Kenneth I Glassberg - One of the best experts on this subject based on the ideXlab platform.

  • adolescent varicocelectomy does Artery sparing influence recurrence rate and or catch up growth
    Journal of Andrology, 2014
    Co-Authors: Angela M Fast, Shannon N Nees, Christopher M Deibert, Jason P Van Batavia, Kenneth I Glassberg
    Abstract:

    Summary The prevalence of varicocoeles is 15% in the general adolescent and adult male population and in 35–40% of men evaluated for infertility. While varicocelectomy can be performed using various methods and techniques, the laparoscopic approach allows for clear visualization of the Testicular Artery and lymphatics. Amongst urologists, particularly paediatric urologists, and andrologists there is much debate regarding the significance of Testicular Artery sparing when performing a varicocelectomy, with some believing that ligating the Testicular Artery impairs catch-up growth and future fertility. On the other hand, several studies have reported higher failure rates with Artery preservation.
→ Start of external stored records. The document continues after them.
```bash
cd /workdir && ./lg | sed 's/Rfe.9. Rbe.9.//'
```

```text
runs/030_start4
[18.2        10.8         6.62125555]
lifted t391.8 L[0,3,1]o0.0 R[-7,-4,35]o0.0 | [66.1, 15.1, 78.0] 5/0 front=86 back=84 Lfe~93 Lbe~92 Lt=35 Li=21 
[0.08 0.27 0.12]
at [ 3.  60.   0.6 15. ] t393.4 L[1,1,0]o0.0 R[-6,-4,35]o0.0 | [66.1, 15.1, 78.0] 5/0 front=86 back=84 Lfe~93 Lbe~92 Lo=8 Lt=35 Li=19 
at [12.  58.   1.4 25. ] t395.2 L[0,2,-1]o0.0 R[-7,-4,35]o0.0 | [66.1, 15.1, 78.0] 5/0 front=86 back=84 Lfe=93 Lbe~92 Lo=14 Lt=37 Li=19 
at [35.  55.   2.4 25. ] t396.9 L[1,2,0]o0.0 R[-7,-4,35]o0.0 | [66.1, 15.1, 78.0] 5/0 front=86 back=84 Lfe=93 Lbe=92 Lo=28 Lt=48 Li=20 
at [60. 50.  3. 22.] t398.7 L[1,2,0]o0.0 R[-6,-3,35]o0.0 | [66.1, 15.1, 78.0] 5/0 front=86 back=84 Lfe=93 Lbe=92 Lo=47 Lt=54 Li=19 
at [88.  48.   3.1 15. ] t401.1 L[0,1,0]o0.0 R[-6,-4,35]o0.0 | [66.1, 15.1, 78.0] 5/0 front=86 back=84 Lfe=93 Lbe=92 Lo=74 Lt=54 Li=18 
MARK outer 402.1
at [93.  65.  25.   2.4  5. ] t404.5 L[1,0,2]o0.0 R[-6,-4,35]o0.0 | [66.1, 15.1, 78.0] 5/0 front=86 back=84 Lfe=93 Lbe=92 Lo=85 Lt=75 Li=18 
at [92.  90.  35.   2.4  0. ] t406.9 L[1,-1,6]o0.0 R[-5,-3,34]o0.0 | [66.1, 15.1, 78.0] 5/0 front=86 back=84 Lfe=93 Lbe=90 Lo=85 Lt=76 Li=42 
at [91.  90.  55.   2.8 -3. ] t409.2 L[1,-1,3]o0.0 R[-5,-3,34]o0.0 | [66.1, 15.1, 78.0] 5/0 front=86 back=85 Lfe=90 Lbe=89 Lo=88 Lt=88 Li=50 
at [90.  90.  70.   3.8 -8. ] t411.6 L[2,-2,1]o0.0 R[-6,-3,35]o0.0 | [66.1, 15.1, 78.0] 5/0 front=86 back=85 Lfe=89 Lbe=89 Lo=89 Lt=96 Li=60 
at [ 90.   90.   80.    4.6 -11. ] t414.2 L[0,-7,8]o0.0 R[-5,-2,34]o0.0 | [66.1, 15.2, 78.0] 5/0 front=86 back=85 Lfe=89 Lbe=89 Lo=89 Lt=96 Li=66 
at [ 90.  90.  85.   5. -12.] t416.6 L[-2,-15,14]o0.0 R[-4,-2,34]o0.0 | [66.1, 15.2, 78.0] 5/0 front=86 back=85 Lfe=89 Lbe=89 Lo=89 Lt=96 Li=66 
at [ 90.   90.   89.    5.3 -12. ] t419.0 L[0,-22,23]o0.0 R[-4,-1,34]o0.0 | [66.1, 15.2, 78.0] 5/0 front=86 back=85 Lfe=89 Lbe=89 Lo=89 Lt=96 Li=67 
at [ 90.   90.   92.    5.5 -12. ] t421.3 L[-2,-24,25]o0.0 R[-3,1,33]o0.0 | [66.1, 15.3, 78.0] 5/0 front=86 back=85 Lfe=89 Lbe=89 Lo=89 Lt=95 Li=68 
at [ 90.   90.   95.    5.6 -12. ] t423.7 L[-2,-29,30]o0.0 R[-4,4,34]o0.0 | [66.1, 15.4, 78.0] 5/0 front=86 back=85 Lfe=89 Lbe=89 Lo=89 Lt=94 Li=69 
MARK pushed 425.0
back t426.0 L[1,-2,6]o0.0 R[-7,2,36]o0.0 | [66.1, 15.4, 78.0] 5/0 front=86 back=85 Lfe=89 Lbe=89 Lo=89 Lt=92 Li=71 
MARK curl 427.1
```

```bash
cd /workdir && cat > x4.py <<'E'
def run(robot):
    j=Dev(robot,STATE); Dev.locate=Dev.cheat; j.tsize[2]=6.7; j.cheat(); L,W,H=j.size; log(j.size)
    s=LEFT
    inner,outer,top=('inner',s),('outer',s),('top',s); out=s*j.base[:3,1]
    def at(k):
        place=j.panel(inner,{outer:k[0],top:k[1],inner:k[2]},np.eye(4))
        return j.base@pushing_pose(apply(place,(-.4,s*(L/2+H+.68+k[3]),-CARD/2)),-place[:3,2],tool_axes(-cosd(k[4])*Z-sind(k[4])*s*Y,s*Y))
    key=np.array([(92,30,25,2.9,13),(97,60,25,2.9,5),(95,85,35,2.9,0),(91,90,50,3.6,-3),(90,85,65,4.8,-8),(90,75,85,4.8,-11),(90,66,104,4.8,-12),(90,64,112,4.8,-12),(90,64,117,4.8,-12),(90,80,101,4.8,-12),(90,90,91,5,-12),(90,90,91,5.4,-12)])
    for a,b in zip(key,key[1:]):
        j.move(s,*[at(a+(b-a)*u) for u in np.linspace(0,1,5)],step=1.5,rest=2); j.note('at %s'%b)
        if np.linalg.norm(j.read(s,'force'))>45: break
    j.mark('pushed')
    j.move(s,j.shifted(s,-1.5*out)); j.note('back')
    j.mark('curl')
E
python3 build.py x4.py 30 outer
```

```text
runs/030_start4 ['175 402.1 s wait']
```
To help resolve the debate regarding the significance of Artery sparing, we sought to compare varicocoele recurrence rate and catch-up growth in patients who underwent Artery sparing laparoscopic varicocelectomy compared with those who had the Artery sacrificed. We identified 524 laparoscopic varicocelectomies in 425 patients from our adolescent varicocoele database. Only patients who had ultrasound determined Testicular volume measurements pre-operatively and at least 6 months post-operatively were included. Post-operative persistence/recurrence of varicocoele, Testicular atrophy and repeat varicocelectomy were noted. Catch-up growth was compared between procedures in those with significant pre-operative asymmetry. Four hundred and forty primary laparoscopic varicocelectomies were performed in 355 patients (mean age: 15.5 years, range 9.3–20.6; mean follow-up: 32.9 months, range 6.0–128.9) who had both pre- and post-varicocelectomy scrotal Duplex Doppler ultrasound performed. The Testicular Artery was preserved in 54 varicocoeles (41 patients) and ligated in 384 varicocoeles (312 patients). We observed an increased rate of persistent/recurrent varicocoele in the Artery-sparing vs. Artery ligating patients (12.2% vs. 5.4%, p = 0.09). In addition, there was no difference in catch-up growth and no instance of Testicular atrophy. As Artery sparing varicocelectomy offered no advantage in regards to catch-up growth and was associated with a higher incidence of recurrent varicocoele, preservation of the Artery does not appear to be routinely necessary in adolescent varicocelectomy.